Итак, меня выдворяют из соображений военной безопасности! И вообще мое пребывание в Лубуклингау носит незаконный характер, потому что мой паспорт дает мне право находиться только в Джакарте, а насчет Лубуклингау там ничего не сказано. Если же мне так уж хочется остаться в Лубуклингау, я должен съездить к губернатору и получить от него сурат (официальное письмо, документ). Фотографировать без сурата тоже нельзя. Почему? Из соображений государственной безопасности. Но ведь на территории Тугомулио нет никаких военных объектов, а изучение национальной культуры не представляет угрозы для страны. К тому же относительно меня была телеграмма от губернатора, и я приехал сюда в сопровождении губернаторских чиновников. Все это так, но сурат необходим. На мои увещевания я слышал одно: «тутуп» («вопрос исчерпан»). В самый разгар полемики мои оппоненты внезапно перешли на немецкий язык и заявили, что они голодны и больше не могут вести беседу. Тогда я потребовал письменного распоряжения о моем выдворении. Сначала никто не желал об этом слышать, потом выдали мне копию письма к губернатору, в котором говорилось, что, поскольку до сих пор не получено письменного подтверждения того, что я могу находиться на территории района, бупати просит выслать соответствующий сурат. О выдворении ни слова. Еще бы: ведь подобный документ мог бы стать поводом для дипломатического конфликта и вмешательства посольства ПНР.
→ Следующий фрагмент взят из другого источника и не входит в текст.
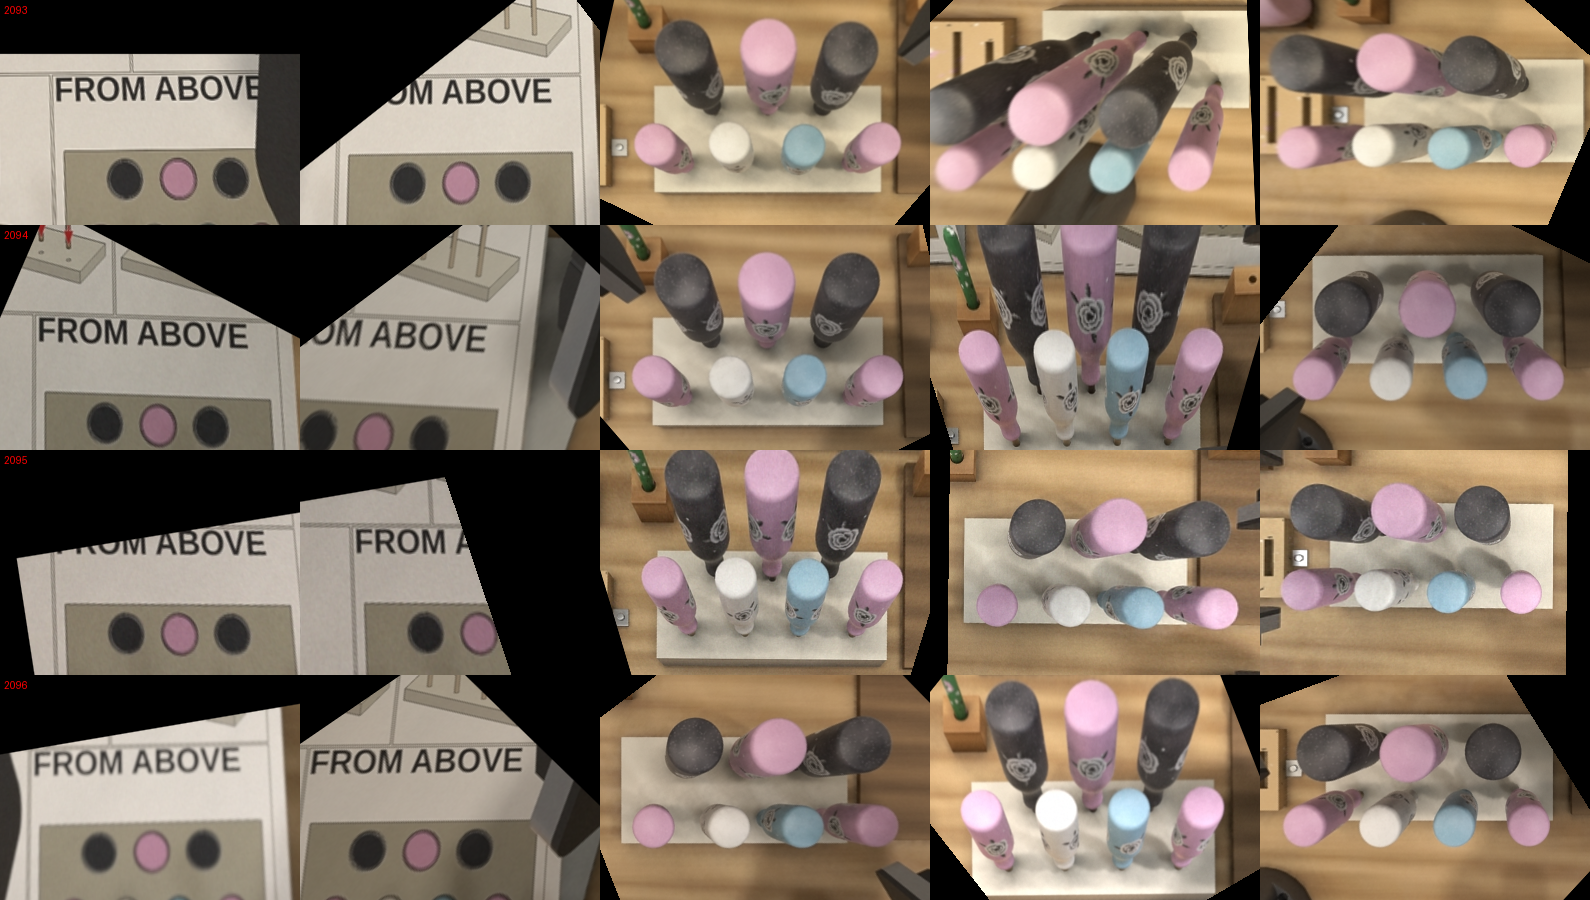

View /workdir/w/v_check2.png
Миссионер, прочитав эту бумагу, развел руками и сказал, что он бессилен что-либо сделать. Хотя в ней ни слова не говорилось о необходимости моего немедленного выезда, отказ подчиниться может навлечь на меня крупные неприятности. Уж он-то знает, что к чему — повидал здесь немало.

На следующий день я уже был в Палембанге. Поскольку губернатора на месте не оказалось, меня принял его секретарь и попросил подробно написать обо всем случившемся. Если верить секретарю, бупати был должным образом уведомлен о приезде официального гостя провинции, то есть меня, — текст радиотелеграммы, который разыскали ради такого случая, не оставляет в этом ни малейших сомнений. Позднее, когда я уезжал, секретарь, прощаясь со мной, извинился.


  1. Богоники — местечко в Северо-Восточной Польше, населенное преимущественно польскими татарами, исповедующими ислам. — Примеч. ред.

  2. Польская скороговорка, означающая в переводе: «Петр, перчащий борова перцем» и звучащая приблизительно так: «Петр пепшонцы вепша пепшем».